11 мая Дубельт в своем ежедневном донесении Орлову повторил буквально свой доклад наследнику и единственно для развлечения графа сделал еще добавление: «А графиня Разумовская рассказывает, что они, напротив, уехали в Тифлис и что князь Трубецкой через два месяца продаст Жадимировскую в сераль турецкому султану». Но столь беспечное отношение должно было моментально исчезнуть после изъявления высочайшей воли.

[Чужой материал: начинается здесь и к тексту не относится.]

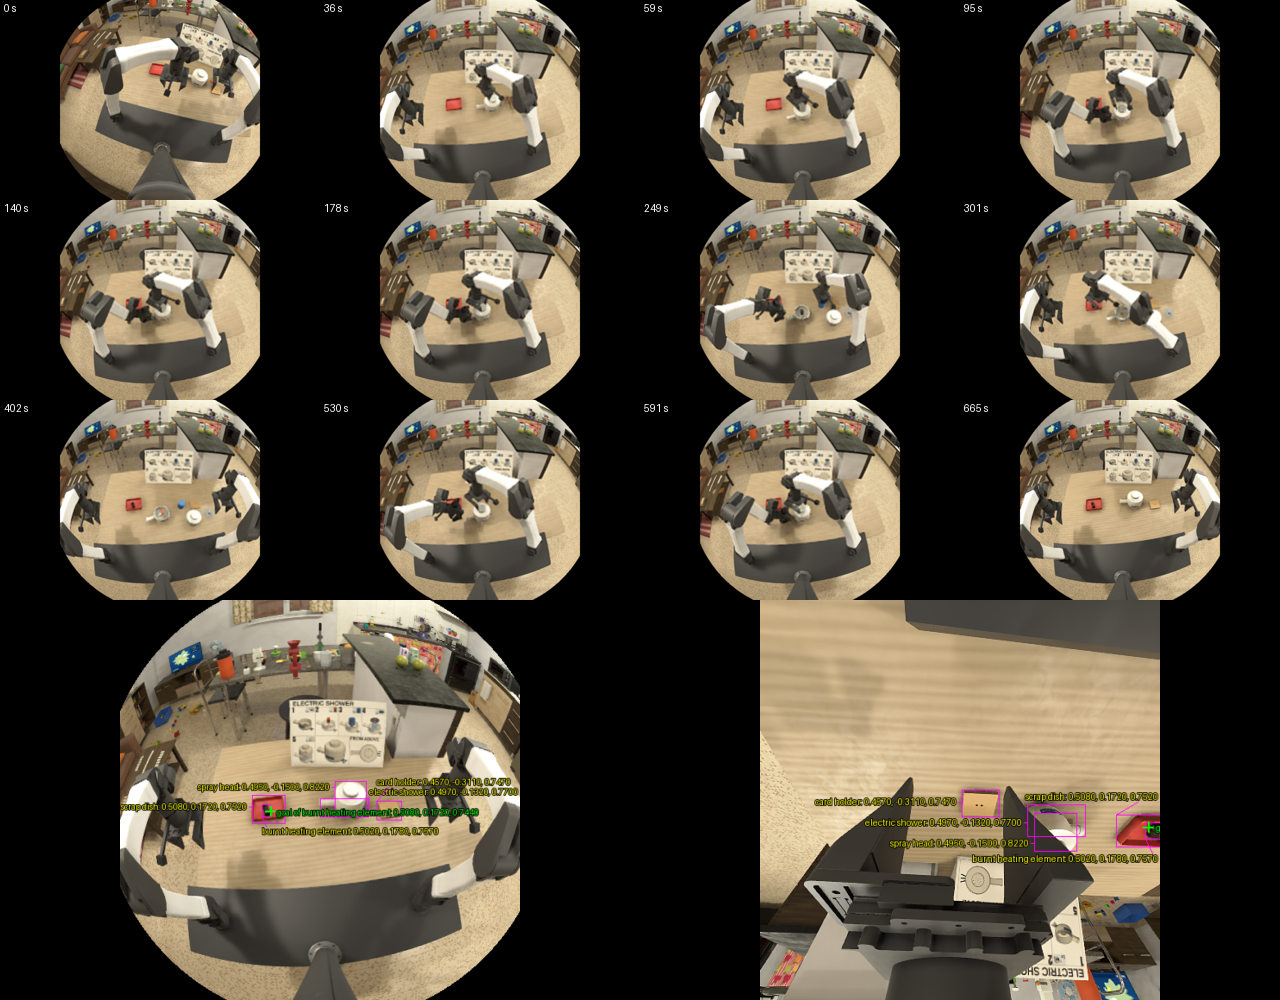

12 мая граф Орлов в своем докладе царю сообщил: «По полученным сведениям, в С.-Петербурге совершенная тишина и, благодаря бога, все благополучно. Но должен сказать Вашему Величеству, что ни жены Жадимировского, ни кн. Сергея Трубецкого по сие время отыскать не могут». Вот тут-то и произошло высочайшее волеизъявление: «Стыдно, что не нашли, надо Дубельту взять для того строгие меры», – написал царь. Пересылая листок с этой резолюцией из Варшавы в Петербург к Дубельту, граф Орлов хотел немного смягчить тяжелое впечатление, которая должна была произвести на Дубельта царская резолюция, и приписал: «Вот собственноручная отметка государя, я ему говорил, что это не наше дело, а местной полиции, но он возразил, чтобы я написал к тебе, чтобы все средства к отысканию употреблены были. Непременно исполни». А немного позже, читая помянутое выше донесение Дубельта, граф Орлов вернулся к обиде, причиненной своему помощнику. «Справедливы ли эти слухи или нет, неизвестно, и потому непременно должно достичь правды. Часто бывает, что распускают эти слухи или сами виновники, или их приверженцы. Я должен тебе сказать, что я сегодня опять осмелился спорить с государем, что по этому делу мы не виноваты, сей разговор зашел оттого, что он мне сказал, что он велел сделать тебе замечание. Я опять ему повторил, что сие принадлежит к обязанностям местной полиции, что, когда у нас требуют пособия, мы никогда не отказывали, но даже и с общими усилиями человеку, личность скрывая, из Петербурга выехать легко и найти его весьма трудно, когда прежде он…» [Последняя фраза невразумительна, но так нередко выражался граф Орлов.][1]